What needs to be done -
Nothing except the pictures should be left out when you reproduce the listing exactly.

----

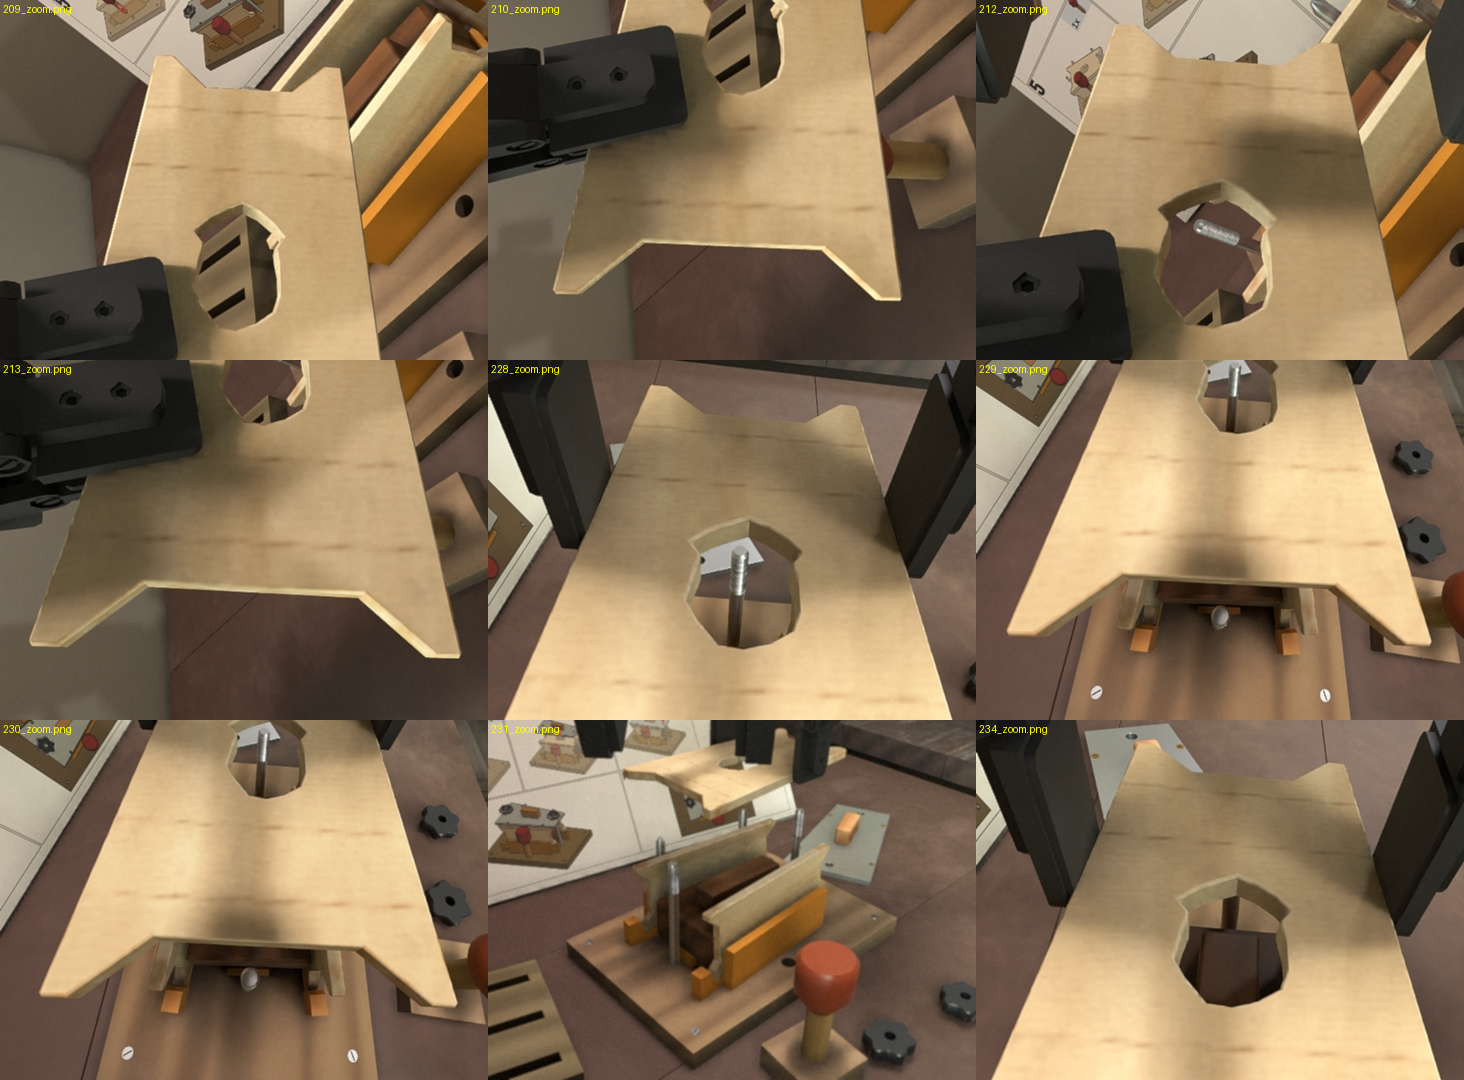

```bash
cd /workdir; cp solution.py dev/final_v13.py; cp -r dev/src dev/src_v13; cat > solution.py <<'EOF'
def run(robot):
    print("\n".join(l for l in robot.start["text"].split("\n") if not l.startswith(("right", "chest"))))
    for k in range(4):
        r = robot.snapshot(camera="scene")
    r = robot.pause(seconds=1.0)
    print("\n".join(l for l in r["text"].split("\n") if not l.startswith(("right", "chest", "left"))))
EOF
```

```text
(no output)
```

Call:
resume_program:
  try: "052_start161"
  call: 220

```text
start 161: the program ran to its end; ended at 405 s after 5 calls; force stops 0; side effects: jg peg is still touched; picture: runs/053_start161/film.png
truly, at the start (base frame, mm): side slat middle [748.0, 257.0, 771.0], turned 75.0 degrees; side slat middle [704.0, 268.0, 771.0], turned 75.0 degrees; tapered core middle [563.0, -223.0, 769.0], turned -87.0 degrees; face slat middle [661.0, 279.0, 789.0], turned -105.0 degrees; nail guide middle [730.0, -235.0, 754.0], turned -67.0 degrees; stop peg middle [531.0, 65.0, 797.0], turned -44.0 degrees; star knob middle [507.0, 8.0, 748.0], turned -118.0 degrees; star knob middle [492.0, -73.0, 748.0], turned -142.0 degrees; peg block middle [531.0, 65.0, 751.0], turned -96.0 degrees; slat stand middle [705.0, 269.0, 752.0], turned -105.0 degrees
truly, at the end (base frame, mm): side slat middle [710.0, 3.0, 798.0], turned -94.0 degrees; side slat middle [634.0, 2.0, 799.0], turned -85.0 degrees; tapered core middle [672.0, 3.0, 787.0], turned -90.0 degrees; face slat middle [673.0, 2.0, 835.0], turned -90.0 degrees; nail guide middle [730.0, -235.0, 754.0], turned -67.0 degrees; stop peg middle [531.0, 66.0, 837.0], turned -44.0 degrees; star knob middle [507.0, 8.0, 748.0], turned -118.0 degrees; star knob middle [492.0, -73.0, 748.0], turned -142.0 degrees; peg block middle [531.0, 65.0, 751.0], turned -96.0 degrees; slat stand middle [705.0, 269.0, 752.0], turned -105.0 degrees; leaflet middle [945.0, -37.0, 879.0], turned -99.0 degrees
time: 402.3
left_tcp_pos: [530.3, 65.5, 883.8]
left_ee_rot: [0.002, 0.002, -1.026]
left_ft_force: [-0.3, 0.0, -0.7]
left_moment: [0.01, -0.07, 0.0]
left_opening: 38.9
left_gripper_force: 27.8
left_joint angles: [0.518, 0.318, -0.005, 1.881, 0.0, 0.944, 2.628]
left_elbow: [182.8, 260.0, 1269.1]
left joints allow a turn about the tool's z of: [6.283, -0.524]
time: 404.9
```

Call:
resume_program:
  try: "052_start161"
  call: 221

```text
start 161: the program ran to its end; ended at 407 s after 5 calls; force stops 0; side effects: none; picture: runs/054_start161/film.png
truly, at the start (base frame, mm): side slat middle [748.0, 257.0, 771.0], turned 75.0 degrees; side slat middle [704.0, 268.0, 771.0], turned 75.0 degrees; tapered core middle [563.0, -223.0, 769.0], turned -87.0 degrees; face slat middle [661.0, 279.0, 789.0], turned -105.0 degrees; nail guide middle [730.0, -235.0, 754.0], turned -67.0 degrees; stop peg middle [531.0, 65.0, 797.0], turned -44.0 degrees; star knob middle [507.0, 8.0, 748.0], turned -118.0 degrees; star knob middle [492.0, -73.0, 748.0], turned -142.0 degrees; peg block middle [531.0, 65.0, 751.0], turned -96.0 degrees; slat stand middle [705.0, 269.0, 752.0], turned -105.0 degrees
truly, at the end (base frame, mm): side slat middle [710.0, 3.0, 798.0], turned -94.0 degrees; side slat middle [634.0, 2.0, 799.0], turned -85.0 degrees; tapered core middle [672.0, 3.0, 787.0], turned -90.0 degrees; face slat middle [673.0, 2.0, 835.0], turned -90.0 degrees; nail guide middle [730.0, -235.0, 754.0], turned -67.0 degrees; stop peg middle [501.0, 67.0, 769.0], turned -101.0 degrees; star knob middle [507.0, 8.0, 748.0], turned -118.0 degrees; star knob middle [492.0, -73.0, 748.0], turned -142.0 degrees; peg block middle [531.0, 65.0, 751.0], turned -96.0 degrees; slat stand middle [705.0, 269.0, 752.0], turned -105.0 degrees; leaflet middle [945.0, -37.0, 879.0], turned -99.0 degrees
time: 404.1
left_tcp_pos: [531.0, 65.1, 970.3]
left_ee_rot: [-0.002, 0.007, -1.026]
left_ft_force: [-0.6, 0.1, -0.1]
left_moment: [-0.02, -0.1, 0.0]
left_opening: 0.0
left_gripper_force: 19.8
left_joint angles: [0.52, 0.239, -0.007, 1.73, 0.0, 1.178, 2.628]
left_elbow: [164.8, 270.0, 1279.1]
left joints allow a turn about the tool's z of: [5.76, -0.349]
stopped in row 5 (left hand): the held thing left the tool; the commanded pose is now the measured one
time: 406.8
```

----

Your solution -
```bash
cd /workdir; cp solution.py dev/final_v13.py; cp -r dev/src dev/src_v13; cat > solution.py <<'EOF'
def run(robot):
    print("\n".join(l for l in robot.start["text"].split("\n") if not l.startswith(("right", "chest"))))
    for k in range(4):
        r = robot.snapshot(camera="scene")
    r = robot.pause(seconds=1.0)
    print("\n".join(l for l in r["text"].split("\n") if not l.startswith(("right", "chest", "left"))))
EOF
```

```text
(no output)
```

Call:
resume_program:
  try: "052_start161"
  call: 220

```text
start 161: the program ran to its end; ended at 405 s after 5 calls; force stops 0; side effects: jg peg is still touched; picture: runs/053_start161/film.png
truly, at the start (base frame, mm): side slat middle [748.0, 257.0, 771.0], turned 75.0 degrees; side slat middle [704.0, 268.0, 771.0], turned 75.0 degrees; tapered core middle [563.0, -223.0, 769.0], turned -87.0 degrees; face slat middle [661.0, 279.0, 789.0], turned -105.0 degrees; nail guide middle [730.0, -235.0, 754.0], turned -67.0 degrees; stop peg middle [531.0, 65.0, 797.0], turned -44.0 degrees; star knob middle [507.0, 8.0, 748.0], turned -118.0 degrees; star knob middle [492.0, -73.0, 748.0], turned -142.0 degrees; peg block middle [531.0, 65.0, 751.0], turned -96.0 degrees; slat stand middle [705.0, 269.0, 752.0], turned -105.0 degrees
truly, at the end (base frame, mm): side slat middle [710.0, 3.0, 798.0], turned -94.0 degrees; side slat middle [634.0, 2.0, 799.0], turned -85.0 degrees; tapered core middle [672.0, 3.0, 787.0], turned -90.0 degrees; face slat middle [673.0, 2.0, 835.0], turned -90.0 degrees; nail guide middle [730.0, -235.0, 754.0], turned -67.0 degrees; stop peg middle [531.0, 66.0, 837.0], turned -44.0 degrees; star knob middle [507.0, 8.0, 748.0], turned -118.0 degrees; star knob middle [492.0, -73.0, 748.0], turned -142.0 degrees; peg block middle [531.0, 65.0, 751.0], turned -96.0 degrees; slat stand middle [705.0, 269.0, 752.0], turned -105.0 degrees; leaflet middle [945.0, -37.0, 879.0], turned -99.0 degrees
time: 402.3
left_tcp_pos: [530.3, 65.5, 883.8]
left_ee_rot: [0.002, 0.002, -1.026]
left_ft_force: [-0.3, 0.0, -0.7]
left_moment: [0.01, -0.07, 0.0]
left_opening: 38.9
left_gripper_force: 27.8
left_joint angles: [0.518, 0.318, -0.005, 1.881, 0.0, 0.944, 2.628]
left_elbow: [182.8, 260.0, 1269.1]
left joints allow a turn about the tool's z of: [6.283, -0.524]
time: 404.9
```

Call:
resume_program:
  try: "052_start161"
  call: 221

```text
start 161: the program ran to its end; ended at 407 s after 5 calls; force stops 0; side effects: none; picture: runs/054_start161/film.png
truly, at the start (base frame, mm): side slat middle [748.0, 257.0, 771.0], turned 75.0 degrees; side slat middle [704.0, 268.0, 771.0], turned 75.0 degrees; tapered core middle [563.0, -223.0, 769.0], turned -87.0 degrees; face slat middle [661.0, 279.0, 789.0], turned -105.0 degrees; nail guide middle [730.0, -235.0, 754.0], turned -67.0 degrees; stop peg middle [531.0, 65.0, 797.0], turned -44.0 degrees; star knob middle [507.0, 8.0, 748.0], turned -118.0 degrees; star knob middle [492.0, -73.0, 748.0], turned -142.0 degrees; peg block middle [531.0, 65.0, 751.0], turned -96.0 degrees; slat stand middle [705.0, 269.0, 752.0], turned -105.0 degrees
truly, at the end (base frame, mm): side slat middle [710.0, 3.0, 798.0], turned -94.0 degrees; side slat middle [634.0, 2.0, 799.0], turned -85.0 degrees; tapered core middle [672.0, 3.0, 787.0], turned -90.0 degrees; face slat middle [673.0, 2.0, 835.0], turned -90.0 degrees; nail guide middle [730.0, -235.0, 754.0], turned -67.0 degrees; stop peg middle [501.0, 67.0, 769.0], turned -101.0 degrees; star knob middle [507.0, 8.0, 748.0], turned -118.0 degrees; star knob middle [492.0, -73.0, 748.0], turned -142.0 degrees; peg block middle [531.0, 65.0, 751.0], turned -96.0 degrees; slat stand middle [705.0, 269.0, 752.0], turned -105.0 degrees; leaflet middle [945.0, -37.0, 879.0], turned -99.0 degrees
time: 404.1
left_tcp_pos: [531.0, 65.1, 970.3]
left_ee_rot: [-0.002, 0.007, -1.026]
left_ft_force: [-0.6, 0.1, -0.1]
left_moment: [-0.02, -0.1, 0.0]
left_opening: 0.0
left_gripper_force: 19.8
left_joint angles: [0.52, 0.239, -0.007, 1.73, 0.0, 1.178, 2.628]
left_elbow: [164.8, 270.0, 1279.1]
left joints allow a turn about the tool's z of: [5.76, -0.349]
stopped in row 5 (left hand): the held thing left the tool; the commanded pose is now the measured one
time: 406.8
```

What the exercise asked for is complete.